Materials and Methods
Drosophila strains
All flies were raised at 25 °C and cultured on standard media, unless otherwise stated. The following fly stocks were used in this study include: pelo1, peloPB60, peloPA13; Hbs11, Hbs148 and Hbs1172 (this study, see in the text for molecular lesions); Pelo (P210A)29 and nosGal4VP1638. BamGAL4VP16 (a gift from Dahua Chen)54. Vasa-GAL4 (a gift from Zhaohui Wang)55, and pelo RNAi lines were from VDRC (v34770; v34771)56.

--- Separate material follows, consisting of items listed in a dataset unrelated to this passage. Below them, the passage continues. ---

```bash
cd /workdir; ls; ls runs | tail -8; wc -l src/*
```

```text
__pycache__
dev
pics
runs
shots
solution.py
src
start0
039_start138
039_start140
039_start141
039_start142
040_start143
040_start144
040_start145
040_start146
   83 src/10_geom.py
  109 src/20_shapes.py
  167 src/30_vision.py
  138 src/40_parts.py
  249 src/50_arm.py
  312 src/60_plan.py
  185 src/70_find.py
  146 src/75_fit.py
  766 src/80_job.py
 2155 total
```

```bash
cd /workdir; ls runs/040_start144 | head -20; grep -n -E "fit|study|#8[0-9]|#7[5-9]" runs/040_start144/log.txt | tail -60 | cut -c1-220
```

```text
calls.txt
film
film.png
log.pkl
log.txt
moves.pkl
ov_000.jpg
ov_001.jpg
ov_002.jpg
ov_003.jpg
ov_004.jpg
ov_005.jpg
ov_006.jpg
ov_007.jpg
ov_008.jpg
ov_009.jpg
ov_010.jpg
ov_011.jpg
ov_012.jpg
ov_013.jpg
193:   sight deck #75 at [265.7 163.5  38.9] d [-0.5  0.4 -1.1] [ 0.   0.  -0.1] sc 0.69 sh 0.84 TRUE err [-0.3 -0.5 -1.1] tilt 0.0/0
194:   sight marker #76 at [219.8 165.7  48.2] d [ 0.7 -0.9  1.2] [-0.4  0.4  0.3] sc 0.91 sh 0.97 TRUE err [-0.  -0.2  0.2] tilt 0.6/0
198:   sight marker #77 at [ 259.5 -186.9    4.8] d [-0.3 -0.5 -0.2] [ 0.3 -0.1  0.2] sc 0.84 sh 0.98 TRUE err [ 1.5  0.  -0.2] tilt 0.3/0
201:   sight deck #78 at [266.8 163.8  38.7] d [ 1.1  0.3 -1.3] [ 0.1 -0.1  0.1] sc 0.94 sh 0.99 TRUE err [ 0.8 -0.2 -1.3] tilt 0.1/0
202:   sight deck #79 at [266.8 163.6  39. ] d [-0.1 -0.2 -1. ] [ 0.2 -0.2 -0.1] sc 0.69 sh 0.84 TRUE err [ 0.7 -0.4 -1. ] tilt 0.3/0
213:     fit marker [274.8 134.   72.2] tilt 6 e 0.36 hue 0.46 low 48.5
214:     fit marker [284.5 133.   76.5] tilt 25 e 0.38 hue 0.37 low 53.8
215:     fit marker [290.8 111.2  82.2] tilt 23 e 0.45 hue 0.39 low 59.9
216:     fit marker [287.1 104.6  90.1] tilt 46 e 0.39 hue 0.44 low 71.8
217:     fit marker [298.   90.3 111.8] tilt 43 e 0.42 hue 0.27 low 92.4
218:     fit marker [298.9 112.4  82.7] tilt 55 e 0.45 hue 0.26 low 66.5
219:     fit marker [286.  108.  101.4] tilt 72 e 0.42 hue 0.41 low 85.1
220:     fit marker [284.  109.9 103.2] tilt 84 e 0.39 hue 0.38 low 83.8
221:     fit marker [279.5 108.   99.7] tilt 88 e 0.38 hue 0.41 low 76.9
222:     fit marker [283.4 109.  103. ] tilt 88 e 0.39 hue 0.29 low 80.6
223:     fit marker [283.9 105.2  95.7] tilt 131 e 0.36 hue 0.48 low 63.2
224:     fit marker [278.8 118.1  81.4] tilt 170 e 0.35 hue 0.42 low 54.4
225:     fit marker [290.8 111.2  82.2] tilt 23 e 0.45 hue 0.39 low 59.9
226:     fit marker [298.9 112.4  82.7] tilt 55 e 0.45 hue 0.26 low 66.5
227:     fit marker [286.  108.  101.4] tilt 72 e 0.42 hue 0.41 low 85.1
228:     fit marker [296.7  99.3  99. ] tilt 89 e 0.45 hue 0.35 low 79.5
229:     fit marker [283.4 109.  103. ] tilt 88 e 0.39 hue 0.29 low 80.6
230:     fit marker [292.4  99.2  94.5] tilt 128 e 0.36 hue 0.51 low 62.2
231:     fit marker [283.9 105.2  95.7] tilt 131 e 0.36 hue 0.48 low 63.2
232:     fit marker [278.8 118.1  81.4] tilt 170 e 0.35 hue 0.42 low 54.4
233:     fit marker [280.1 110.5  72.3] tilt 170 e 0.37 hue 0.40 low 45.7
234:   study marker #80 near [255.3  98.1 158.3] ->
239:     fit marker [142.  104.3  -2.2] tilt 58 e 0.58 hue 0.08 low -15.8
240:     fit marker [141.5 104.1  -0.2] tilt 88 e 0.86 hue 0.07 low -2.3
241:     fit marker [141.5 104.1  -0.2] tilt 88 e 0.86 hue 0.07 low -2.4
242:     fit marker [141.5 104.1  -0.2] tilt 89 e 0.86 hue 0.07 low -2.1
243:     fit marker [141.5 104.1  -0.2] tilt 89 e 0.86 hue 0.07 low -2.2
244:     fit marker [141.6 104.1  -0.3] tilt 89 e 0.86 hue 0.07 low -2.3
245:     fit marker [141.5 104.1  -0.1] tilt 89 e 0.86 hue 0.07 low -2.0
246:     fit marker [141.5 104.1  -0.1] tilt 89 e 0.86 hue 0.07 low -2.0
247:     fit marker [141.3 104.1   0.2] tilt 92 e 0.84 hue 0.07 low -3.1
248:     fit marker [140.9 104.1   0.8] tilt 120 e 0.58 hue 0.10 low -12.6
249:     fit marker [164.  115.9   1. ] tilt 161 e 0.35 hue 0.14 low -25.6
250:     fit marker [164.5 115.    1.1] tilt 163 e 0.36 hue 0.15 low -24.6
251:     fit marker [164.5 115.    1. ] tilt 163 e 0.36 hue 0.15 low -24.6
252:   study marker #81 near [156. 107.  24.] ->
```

Generation and characterization of new pelo alleles
peloPB60 was caused by a 107 bp deletion in the second exon, and the predicted protein product is a peptide with 77 amino acids (compared to the full length with 395 amino acids). Flies homozygous for peloPB60 showed similar GSC loss phenotype during oogenesis and meiosis defect during spermatogenesis to transheterozyotes (peloPB60 in trans to a deficiency Df(2 L)Exel6024 in which the entire pelo locus is deleted). peloPB60 homozygous testes also displayed similar severity of meiosis defects to that of pelo1 homozygous mutants, suggesting that both peloPB60 and pelo1 alleles can be considered as strong loss of function or genetic null alleles. peloPA13 was resulted from a 557 bp insertion left by the original KG6646 P element, and homozygous mutant cysts from testes squash displayed meiosis arrest either before the first or the second meiotic cell division. Based on the severity of defects in female GSC maintenance and male meiosis, we considered peloPA13as a hypomorphic allele.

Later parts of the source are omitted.